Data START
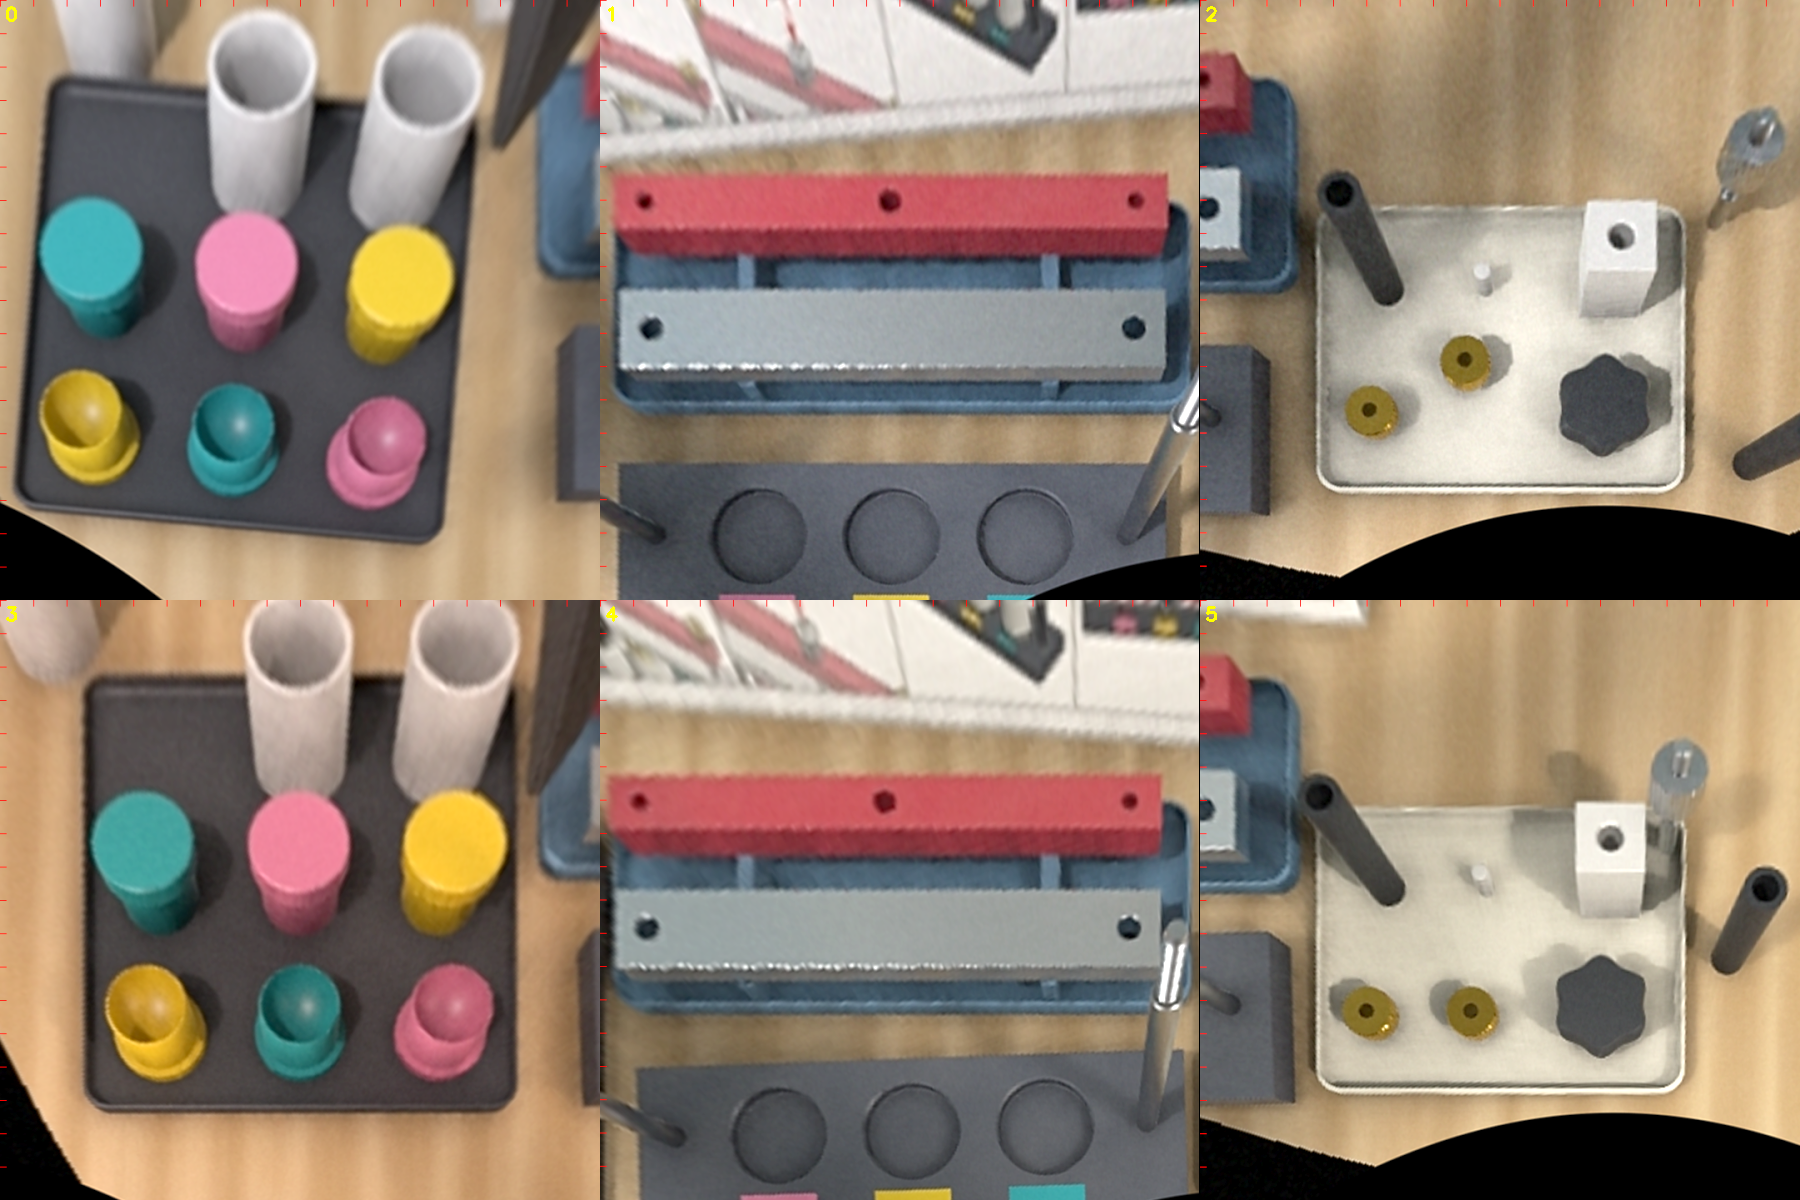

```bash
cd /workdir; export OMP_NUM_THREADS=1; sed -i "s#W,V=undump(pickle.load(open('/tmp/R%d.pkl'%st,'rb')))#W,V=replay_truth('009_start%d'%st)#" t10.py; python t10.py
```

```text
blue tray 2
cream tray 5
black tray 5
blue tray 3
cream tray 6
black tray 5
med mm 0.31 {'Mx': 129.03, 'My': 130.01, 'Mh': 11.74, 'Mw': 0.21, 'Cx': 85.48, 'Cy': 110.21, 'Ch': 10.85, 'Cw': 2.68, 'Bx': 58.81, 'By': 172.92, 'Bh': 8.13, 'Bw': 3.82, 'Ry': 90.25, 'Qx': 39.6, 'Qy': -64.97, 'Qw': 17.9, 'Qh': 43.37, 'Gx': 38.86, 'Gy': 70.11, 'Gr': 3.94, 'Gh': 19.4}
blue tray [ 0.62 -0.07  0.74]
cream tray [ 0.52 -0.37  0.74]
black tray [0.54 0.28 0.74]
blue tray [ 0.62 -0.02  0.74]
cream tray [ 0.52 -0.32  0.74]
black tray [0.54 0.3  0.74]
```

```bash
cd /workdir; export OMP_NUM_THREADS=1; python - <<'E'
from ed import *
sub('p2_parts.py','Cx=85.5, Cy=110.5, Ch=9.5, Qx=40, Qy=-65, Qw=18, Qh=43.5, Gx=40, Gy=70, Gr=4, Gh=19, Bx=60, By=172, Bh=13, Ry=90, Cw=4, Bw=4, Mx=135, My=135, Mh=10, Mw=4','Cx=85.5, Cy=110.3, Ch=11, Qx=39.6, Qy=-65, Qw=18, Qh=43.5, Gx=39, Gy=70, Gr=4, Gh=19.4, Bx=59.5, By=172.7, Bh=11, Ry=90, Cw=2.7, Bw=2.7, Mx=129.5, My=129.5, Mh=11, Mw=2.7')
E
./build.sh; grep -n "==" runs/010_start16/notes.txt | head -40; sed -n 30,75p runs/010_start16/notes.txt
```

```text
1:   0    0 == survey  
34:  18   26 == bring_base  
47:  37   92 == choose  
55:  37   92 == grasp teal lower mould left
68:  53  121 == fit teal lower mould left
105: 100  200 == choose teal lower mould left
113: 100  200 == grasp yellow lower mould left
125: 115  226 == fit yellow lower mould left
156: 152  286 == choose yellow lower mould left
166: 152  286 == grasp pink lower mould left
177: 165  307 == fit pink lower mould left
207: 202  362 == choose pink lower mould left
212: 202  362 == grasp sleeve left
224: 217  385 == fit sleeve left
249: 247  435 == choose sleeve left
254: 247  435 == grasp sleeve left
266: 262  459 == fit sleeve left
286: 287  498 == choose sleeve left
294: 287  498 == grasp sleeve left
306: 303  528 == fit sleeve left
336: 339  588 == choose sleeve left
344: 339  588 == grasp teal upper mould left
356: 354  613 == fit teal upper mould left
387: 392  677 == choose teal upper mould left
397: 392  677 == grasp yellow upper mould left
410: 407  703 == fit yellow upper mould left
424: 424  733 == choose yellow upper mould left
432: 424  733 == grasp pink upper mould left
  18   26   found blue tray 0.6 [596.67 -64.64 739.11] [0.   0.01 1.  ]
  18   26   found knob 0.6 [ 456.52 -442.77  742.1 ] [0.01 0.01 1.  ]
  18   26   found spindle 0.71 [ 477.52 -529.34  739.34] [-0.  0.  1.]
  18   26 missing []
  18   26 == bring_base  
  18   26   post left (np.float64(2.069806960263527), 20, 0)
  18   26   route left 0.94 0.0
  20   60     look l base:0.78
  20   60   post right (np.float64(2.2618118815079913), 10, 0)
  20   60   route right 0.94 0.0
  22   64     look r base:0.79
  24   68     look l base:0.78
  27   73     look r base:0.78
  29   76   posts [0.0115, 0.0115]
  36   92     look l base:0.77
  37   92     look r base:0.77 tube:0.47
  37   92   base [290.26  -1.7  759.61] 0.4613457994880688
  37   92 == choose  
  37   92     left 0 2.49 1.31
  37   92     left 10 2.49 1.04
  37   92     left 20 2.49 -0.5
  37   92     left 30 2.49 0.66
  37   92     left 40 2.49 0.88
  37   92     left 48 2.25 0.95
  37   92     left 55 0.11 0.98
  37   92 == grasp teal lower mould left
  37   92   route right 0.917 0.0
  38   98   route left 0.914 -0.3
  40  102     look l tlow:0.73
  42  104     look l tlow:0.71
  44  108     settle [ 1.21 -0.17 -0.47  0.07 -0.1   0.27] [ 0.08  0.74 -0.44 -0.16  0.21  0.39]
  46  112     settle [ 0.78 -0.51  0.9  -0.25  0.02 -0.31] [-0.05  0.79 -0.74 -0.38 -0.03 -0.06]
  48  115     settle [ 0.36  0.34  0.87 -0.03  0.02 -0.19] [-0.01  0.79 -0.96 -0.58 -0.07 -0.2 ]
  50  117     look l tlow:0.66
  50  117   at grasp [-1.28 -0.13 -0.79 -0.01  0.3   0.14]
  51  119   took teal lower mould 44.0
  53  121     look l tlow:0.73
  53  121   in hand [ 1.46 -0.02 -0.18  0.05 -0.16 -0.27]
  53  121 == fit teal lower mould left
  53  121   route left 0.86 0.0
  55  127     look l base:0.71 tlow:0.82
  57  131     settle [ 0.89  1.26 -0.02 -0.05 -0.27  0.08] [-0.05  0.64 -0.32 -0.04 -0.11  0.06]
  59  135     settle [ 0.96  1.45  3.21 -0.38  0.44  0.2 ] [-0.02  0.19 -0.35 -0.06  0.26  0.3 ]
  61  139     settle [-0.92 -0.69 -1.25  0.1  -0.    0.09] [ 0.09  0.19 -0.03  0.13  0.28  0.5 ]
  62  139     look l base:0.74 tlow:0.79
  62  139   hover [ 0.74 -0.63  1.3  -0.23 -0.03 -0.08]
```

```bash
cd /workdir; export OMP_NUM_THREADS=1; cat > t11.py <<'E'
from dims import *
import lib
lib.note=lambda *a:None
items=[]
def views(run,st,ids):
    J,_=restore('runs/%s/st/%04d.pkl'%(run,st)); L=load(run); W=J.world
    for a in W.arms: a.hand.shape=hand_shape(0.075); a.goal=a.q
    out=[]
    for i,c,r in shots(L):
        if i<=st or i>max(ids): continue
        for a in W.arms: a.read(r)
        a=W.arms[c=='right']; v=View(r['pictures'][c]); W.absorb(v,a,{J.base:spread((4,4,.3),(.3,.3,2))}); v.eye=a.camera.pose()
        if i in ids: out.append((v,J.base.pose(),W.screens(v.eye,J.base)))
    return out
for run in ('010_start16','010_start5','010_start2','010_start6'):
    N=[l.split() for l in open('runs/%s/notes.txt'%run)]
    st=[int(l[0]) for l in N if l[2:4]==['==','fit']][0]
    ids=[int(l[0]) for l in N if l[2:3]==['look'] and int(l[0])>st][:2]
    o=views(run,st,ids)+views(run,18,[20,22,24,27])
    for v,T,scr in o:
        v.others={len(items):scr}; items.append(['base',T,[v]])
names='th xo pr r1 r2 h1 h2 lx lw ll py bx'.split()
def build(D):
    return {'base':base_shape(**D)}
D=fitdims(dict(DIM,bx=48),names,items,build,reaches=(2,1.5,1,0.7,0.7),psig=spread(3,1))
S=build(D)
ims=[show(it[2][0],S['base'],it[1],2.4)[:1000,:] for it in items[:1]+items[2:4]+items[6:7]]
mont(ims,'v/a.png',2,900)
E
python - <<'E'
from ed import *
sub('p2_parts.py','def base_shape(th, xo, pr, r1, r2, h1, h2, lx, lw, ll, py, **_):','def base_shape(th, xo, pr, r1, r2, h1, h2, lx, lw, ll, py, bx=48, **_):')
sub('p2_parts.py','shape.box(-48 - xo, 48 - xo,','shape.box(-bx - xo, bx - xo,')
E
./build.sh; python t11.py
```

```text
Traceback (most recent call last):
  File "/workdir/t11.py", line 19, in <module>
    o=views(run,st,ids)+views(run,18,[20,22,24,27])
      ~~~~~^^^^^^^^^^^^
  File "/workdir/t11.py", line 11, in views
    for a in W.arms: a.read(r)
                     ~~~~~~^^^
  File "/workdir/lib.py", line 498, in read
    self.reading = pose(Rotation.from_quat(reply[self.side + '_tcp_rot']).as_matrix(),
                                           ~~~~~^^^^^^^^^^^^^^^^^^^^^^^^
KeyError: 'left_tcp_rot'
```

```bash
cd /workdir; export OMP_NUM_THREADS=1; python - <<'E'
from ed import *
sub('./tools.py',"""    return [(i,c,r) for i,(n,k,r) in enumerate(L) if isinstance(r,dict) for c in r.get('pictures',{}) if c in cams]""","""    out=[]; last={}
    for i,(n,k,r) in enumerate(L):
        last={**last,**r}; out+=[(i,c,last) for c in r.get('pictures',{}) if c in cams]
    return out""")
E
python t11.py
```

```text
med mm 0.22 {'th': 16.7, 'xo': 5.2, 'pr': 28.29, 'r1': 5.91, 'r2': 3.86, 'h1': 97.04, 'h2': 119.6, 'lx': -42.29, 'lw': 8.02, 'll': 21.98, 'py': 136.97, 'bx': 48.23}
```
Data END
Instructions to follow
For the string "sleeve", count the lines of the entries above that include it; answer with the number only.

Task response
9